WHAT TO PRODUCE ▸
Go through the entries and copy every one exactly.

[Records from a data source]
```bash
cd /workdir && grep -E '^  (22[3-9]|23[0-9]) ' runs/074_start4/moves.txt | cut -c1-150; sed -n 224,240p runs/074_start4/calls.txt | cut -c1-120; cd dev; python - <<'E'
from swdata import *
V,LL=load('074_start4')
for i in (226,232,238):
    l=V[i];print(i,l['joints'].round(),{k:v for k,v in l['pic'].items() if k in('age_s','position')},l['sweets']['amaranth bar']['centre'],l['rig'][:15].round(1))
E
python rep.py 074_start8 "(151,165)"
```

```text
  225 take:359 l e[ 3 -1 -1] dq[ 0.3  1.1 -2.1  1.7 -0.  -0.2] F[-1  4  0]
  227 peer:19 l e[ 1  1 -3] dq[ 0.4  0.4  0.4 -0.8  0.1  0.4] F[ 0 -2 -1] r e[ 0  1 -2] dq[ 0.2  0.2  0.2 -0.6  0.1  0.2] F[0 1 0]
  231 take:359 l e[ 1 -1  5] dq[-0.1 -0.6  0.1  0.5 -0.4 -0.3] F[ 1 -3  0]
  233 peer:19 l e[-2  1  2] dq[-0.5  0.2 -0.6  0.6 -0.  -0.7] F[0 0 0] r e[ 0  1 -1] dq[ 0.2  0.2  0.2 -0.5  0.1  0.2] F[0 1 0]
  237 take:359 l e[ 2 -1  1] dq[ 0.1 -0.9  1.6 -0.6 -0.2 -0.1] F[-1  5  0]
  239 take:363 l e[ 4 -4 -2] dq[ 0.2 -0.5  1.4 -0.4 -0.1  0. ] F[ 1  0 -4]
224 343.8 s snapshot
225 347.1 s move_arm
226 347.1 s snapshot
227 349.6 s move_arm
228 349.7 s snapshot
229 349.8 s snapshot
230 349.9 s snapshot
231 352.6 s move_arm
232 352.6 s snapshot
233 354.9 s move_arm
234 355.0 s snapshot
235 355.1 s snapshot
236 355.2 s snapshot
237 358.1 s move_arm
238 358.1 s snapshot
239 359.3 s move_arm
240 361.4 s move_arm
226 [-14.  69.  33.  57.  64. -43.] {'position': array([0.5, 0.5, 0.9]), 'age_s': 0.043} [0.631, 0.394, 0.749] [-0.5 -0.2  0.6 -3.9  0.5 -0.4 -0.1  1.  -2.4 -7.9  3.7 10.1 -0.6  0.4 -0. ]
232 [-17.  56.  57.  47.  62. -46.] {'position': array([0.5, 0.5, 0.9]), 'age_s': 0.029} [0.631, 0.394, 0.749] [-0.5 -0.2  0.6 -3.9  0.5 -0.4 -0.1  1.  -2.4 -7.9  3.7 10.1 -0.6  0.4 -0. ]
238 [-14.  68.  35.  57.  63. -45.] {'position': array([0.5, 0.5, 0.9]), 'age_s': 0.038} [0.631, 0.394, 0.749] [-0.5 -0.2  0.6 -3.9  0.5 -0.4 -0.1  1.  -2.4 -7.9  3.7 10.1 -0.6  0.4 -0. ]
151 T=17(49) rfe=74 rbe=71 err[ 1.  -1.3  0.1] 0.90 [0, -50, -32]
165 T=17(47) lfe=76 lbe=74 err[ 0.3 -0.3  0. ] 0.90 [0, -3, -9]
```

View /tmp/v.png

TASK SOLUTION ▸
```bash
cd /workdir && grep -E '^  (22[3-9]|23[0-9]) ' runs/074_start4/moves.txt | cut -c1-150; sed -n 224,240p runs/074_start4/calls.txt | cut -c1-120; cd dev; python - <<'E'
from swdata import *
V,LL=load('074_start4')
for i in (226,232,238):
    l=V[i];print(i,l['joints'].round(),{k:v for k,v in l['pic'].items() if k in('age_s','position')},l['sweets']['amaranth bar']['centre'],l['rig'][:15].round(1))
E
python rep.py 074_start8 "(151,165)"
```

```text
  225 take:359 l e[ 3 -1 -1] dq[ 0.3  1.1 -2.1  1.7 -0.  -0.2] F[-1  4  0]
  227 peer:19 l e[ 1  1 -3] dq[ 0.4  0.4  0.4 -0.8  0.1  0.4] F[ 0 -2 -1] r e[ 0  1 -2] dq[ 0.2  0.2  0.2 -0.6  0.1  0.2] F[0 1 0]
  231 take:359 l e[ 1 -1  5] dq[-0.1 -0.6  0.1  0.5 -0.4 -0.3] F[ 1 -3  0]
  233 peer:19 l e[-2  1  2] dq[-0.5  0.2 -0.6  0.6 -0.  -0.7] F[0 0 0] r e[ 0  1 -1] dq[ 0.2  0.2  0.2 -0.5  0.1  0.2] F[0 1 0]
  237 take:359 l e[ 2 -1  1] dq[ 0.1 -0.9  1.6 -0.6 -0.2 -0.1] F[-1  5  0]
  239 take:363 l e[ 4 -4 -2] dq[ 0.2 -0.5  1.4 -0.4 -0.1  0. ] F[ 1  0 -4]
224 343.8 s snapshot
225 347.1 s move_arm
226 347.1 s snapshot
227 349.6 s move_arm
228 349.7 s snapshot
229 349.8 s snapshot
230 349.9 s snapshot
231 352.6 s move_arm
232 352.6 s snapshot
233 354.9 s move_arm
234 355.0 s snapshot
235 355.1 s snapshot
236 355.2 s snapshot
237 358.1 s move_arm
238 358.1 s snapshot
239 359.3 s move_arm
240 361.4 s move_arm
226 [-14.  69.  33.  57.  64. -43.] {'position': array([0.5, 0.5, 0.9]), 'age_s': 0.043} [0.631, 0.394, 0.749] [-0.5 -0.2  0.6 -3.9  0.5 -0.4 -0.1  1.  -2.4 -7.9  3.7 10.1 -0.6  0.4 -0. ]
232 [-17.  56.  57.  47.  62. -46.] {'position': array([0.5, 0.5, 0.9]), 'age_s': 0.029} [0.631, 0.394, 0.749] [-0.5 -0.2  0.6 -3.9  0.5 -0.4 -0.1  1.  -2.4 -7.9  3.7 10.1 -0.6  0.4 -0. ]
238 [-14.  68.  35.  57.  63. -45.] {'position': array([0.5, 0.5, 0.9]), 'age_s': 0.038} [0.631, 0.394, 0.749] [-0.5 -0.2  0.6 -3.9  0.5 -0.4 -0.1  1.  -2.4 -7.9  3.7 10.1 -0.6  0.4 -0. ]
151 T=17(49) rfe=74 rbe=71 err[ 1.  -1.3  0.1] 0.90 [0, -50, -32]
165 T=17(47) lfe=76 lbe=74 err[ 0.3 -0.3  0. ] 0.90 [0, -3, -9]
```

View /tmp/v.png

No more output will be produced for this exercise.